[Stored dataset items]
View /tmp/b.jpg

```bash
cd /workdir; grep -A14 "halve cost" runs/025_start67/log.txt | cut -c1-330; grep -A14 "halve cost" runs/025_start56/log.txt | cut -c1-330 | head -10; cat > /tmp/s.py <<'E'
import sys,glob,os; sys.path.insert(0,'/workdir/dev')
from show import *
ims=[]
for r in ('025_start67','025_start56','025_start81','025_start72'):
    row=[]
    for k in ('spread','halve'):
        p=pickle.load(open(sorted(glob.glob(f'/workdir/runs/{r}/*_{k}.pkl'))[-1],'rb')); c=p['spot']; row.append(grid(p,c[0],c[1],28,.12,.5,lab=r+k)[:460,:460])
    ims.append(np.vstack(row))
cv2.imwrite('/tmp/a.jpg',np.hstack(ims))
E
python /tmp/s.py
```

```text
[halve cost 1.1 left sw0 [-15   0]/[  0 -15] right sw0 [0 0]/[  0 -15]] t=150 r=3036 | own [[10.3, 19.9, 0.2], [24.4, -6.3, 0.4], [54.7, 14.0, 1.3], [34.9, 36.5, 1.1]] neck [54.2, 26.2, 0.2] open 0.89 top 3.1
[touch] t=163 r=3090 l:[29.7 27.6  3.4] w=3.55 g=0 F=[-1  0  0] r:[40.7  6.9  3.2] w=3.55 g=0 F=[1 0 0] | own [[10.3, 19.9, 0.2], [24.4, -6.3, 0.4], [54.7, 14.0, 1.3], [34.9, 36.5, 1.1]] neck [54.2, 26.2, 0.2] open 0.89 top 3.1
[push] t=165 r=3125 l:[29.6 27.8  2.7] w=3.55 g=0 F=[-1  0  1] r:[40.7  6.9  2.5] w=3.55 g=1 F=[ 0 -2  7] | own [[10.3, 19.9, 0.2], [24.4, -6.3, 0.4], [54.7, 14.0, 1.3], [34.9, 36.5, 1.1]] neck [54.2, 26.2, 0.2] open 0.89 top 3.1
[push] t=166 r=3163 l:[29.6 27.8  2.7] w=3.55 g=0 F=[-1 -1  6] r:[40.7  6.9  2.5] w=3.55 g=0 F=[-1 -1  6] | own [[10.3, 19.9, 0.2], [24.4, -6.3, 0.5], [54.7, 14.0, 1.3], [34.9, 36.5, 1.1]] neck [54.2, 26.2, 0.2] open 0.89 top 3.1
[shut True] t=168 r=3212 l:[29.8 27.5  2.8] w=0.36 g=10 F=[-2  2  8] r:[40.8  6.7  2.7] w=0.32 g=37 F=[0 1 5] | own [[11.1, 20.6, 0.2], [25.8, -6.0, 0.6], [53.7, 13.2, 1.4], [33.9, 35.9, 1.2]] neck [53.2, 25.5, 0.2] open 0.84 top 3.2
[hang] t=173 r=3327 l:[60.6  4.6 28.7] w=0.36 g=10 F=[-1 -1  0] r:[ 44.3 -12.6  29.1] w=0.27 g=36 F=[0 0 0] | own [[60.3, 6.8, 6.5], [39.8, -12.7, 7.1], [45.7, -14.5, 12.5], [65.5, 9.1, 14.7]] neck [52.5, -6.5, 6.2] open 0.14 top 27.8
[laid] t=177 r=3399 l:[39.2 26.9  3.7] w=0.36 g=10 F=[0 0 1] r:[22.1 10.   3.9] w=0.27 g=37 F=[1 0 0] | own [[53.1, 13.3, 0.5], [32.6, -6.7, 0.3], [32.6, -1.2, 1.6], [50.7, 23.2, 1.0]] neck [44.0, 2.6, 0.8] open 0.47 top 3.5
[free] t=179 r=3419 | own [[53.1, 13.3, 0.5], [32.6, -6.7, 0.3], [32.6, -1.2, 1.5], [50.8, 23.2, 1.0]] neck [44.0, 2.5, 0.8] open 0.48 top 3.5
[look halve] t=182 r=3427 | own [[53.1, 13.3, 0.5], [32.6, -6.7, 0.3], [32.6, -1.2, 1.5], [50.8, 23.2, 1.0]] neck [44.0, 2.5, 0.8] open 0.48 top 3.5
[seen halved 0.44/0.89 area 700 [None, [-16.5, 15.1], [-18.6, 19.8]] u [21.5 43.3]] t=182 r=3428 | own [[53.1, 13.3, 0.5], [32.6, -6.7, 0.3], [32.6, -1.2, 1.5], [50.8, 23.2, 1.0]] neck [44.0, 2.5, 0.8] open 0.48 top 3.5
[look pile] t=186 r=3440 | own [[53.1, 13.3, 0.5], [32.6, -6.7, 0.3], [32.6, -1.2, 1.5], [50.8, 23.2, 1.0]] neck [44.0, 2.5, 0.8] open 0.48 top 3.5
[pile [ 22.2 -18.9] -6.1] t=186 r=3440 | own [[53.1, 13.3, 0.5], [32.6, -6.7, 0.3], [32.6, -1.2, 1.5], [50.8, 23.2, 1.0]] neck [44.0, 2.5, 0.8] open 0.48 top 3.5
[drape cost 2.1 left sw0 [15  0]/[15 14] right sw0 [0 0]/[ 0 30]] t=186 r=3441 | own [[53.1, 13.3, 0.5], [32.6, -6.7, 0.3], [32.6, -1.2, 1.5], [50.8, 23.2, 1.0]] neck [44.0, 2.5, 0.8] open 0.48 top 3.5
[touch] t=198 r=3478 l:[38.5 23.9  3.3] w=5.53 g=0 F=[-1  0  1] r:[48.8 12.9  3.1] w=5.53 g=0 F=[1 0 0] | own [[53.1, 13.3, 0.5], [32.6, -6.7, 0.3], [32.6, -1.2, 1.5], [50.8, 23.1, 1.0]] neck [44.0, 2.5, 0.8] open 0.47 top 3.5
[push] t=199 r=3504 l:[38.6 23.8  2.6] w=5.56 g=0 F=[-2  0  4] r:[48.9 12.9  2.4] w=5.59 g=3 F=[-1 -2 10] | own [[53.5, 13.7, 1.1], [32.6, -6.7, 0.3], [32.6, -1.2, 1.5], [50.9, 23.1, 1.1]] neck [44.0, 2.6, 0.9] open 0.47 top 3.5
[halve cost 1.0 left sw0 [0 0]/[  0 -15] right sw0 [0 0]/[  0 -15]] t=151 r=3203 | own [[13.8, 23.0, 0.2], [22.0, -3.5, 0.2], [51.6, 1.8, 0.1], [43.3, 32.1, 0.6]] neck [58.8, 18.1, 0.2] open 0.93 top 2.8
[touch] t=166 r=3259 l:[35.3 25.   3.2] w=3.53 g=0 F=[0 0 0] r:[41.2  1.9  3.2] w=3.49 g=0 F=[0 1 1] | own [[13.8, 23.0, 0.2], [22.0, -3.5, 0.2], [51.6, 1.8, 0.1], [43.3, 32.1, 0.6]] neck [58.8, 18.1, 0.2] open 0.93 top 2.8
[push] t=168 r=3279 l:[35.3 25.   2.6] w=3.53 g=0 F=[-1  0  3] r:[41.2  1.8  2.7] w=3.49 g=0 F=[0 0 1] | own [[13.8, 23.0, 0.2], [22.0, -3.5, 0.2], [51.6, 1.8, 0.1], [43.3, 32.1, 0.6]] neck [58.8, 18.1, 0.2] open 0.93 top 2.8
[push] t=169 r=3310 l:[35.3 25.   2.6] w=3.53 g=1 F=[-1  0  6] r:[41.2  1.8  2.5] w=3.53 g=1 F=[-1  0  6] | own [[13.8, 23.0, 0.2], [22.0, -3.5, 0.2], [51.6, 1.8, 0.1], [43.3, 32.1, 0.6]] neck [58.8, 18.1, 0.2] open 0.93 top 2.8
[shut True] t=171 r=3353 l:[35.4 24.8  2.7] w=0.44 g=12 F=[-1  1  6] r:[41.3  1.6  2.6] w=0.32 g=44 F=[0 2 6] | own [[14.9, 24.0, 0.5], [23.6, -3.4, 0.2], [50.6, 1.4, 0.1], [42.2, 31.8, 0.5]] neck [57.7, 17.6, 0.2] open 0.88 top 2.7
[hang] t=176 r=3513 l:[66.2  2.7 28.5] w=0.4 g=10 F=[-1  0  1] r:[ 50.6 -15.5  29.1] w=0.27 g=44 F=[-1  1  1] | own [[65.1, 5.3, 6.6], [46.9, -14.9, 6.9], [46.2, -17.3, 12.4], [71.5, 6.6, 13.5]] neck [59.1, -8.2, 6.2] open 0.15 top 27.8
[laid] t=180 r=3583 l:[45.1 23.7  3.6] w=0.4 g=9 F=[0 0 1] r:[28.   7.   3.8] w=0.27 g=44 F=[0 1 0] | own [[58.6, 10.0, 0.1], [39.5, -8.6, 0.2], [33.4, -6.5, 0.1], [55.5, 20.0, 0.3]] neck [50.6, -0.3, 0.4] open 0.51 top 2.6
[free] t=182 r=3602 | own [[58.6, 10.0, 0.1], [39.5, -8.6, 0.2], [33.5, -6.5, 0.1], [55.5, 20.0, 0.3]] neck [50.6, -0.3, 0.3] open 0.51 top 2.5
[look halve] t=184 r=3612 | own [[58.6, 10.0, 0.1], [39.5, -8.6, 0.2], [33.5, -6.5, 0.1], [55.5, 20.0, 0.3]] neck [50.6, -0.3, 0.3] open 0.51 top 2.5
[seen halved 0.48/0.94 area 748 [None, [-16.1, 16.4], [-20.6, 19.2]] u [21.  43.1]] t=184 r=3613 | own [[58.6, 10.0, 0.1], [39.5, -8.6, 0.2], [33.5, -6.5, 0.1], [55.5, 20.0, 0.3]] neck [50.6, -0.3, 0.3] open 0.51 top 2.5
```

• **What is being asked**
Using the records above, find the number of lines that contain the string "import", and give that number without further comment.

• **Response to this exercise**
2